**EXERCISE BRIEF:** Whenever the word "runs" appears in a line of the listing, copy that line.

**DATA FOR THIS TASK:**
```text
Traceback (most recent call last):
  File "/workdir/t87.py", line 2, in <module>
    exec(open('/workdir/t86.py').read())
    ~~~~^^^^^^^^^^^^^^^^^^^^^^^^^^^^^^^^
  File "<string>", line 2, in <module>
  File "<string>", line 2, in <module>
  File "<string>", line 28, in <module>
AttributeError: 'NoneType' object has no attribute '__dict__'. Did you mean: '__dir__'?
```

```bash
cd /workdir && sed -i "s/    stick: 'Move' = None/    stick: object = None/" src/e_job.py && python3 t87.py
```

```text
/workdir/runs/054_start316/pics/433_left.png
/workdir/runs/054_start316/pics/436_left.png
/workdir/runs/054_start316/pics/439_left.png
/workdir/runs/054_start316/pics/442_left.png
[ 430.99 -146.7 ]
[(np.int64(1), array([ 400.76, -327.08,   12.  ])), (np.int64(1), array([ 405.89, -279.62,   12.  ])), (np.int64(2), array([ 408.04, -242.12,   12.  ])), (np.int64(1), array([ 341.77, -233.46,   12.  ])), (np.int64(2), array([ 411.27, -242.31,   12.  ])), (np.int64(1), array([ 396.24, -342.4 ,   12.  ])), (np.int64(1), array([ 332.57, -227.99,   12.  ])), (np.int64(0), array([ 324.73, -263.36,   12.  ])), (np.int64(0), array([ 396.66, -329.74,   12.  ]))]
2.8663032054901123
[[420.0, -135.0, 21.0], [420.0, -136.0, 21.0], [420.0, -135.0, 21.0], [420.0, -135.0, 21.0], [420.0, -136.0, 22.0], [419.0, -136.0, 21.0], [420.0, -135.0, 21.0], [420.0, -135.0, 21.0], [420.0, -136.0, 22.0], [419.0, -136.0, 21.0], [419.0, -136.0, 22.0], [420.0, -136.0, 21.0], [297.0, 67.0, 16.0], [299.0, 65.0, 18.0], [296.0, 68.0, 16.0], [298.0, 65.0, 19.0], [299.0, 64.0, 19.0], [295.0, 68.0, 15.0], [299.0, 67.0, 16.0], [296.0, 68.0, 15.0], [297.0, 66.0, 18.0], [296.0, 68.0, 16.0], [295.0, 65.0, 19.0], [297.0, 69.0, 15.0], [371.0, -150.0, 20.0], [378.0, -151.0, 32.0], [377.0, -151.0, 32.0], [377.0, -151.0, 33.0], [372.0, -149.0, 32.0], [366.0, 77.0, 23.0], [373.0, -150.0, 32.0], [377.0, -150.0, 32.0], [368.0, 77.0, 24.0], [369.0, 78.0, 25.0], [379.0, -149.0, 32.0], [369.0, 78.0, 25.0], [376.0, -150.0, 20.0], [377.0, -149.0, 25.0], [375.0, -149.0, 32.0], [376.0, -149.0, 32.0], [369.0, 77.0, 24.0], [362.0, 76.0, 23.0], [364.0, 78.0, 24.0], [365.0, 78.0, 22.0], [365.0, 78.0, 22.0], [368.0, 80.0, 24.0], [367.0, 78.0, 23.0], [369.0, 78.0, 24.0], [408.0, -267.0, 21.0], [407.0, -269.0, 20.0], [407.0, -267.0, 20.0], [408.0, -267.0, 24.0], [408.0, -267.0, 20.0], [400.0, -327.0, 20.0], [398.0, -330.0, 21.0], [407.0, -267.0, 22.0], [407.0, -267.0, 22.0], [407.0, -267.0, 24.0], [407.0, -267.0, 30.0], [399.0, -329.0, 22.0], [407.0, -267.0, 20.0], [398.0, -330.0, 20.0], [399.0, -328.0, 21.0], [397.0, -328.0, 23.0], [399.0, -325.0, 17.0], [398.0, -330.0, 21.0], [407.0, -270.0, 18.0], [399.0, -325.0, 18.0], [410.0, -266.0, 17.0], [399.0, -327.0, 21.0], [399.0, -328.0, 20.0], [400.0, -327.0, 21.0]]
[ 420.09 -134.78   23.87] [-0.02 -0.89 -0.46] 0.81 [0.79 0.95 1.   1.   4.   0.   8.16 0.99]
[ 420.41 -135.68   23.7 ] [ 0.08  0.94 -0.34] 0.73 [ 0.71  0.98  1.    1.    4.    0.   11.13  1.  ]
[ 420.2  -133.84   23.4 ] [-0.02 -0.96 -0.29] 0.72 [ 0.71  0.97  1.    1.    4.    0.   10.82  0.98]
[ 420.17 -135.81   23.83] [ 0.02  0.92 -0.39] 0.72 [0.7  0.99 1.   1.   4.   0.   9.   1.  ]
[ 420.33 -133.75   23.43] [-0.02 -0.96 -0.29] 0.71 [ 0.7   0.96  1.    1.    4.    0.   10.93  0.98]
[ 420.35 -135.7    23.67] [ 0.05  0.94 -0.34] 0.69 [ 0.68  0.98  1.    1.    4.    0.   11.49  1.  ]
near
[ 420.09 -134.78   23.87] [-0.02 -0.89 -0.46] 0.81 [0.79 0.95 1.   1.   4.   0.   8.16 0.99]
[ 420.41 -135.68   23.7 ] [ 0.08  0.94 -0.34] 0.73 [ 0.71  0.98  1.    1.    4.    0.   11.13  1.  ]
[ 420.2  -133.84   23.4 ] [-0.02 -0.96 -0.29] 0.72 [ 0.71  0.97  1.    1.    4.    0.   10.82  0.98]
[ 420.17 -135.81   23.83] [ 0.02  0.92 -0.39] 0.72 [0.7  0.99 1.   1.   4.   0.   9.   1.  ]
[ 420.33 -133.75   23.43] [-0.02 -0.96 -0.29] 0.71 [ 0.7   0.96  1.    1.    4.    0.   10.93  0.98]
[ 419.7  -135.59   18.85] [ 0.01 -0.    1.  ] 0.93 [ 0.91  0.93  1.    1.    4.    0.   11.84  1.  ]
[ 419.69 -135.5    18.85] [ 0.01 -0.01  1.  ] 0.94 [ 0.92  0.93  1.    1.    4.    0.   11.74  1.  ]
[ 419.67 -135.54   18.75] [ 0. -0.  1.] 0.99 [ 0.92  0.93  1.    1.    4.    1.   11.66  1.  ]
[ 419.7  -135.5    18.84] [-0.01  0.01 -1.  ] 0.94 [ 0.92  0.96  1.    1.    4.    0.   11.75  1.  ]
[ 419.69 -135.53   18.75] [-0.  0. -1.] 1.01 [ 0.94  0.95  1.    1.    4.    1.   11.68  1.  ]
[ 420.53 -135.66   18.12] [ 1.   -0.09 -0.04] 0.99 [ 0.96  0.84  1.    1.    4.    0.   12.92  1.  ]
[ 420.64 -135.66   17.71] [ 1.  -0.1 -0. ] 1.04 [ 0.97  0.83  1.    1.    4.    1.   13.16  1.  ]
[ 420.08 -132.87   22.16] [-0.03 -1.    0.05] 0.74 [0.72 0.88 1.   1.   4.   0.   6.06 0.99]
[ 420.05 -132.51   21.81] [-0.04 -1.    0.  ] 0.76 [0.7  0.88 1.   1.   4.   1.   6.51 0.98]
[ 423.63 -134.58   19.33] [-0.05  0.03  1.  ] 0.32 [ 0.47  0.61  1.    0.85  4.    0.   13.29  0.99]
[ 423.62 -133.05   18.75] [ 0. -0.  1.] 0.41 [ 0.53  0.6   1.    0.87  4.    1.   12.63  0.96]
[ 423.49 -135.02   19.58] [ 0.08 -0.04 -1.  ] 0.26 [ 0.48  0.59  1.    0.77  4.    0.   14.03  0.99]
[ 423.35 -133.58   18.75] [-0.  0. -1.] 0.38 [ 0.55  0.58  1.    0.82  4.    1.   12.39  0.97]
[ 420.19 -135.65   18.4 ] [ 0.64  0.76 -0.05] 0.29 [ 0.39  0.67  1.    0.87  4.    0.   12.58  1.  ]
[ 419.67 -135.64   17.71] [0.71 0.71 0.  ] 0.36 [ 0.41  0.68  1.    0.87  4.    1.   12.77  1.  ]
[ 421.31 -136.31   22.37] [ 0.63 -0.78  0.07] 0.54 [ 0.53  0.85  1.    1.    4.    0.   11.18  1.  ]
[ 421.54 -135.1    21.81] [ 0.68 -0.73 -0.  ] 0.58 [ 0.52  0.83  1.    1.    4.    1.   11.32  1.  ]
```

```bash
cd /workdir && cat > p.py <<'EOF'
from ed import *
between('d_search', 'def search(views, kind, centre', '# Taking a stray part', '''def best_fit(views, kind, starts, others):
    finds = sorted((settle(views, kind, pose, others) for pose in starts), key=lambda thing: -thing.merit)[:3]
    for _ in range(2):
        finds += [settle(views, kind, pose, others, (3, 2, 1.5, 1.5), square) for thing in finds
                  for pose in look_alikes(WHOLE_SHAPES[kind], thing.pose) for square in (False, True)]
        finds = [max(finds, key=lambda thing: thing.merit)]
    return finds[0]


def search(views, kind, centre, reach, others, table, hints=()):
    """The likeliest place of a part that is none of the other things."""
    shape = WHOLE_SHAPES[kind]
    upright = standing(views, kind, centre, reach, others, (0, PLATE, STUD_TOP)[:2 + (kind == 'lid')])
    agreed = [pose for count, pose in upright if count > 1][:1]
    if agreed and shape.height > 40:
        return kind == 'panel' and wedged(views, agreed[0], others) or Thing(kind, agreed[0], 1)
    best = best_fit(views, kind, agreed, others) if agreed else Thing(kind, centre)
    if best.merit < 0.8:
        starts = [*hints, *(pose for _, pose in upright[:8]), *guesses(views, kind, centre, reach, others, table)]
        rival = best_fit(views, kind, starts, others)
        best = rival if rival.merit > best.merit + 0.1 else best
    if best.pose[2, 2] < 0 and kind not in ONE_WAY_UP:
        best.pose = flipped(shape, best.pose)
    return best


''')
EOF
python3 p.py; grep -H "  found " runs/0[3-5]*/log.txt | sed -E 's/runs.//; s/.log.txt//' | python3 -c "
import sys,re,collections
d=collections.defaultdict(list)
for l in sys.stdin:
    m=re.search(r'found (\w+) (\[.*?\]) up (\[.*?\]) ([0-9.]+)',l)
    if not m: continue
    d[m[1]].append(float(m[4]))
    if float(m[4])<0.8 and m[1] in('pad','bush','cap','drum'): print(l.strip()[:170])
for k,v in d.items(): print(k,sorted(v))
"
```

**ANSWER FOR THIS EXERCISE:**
/workdir/runs/054_start316/pics/433_left.png
/workdir/runs/054_start316/pics/436_left.png
/workdir/runs/054_start316/pics/439_left.png
/workdir/runs/054_start316/pics/442_left.png
python3 p.py; grep -H "  found " runs/0[3-5]*/log.txt | sed -E 's/runs.//; s/.log.txt//' | python3 -c "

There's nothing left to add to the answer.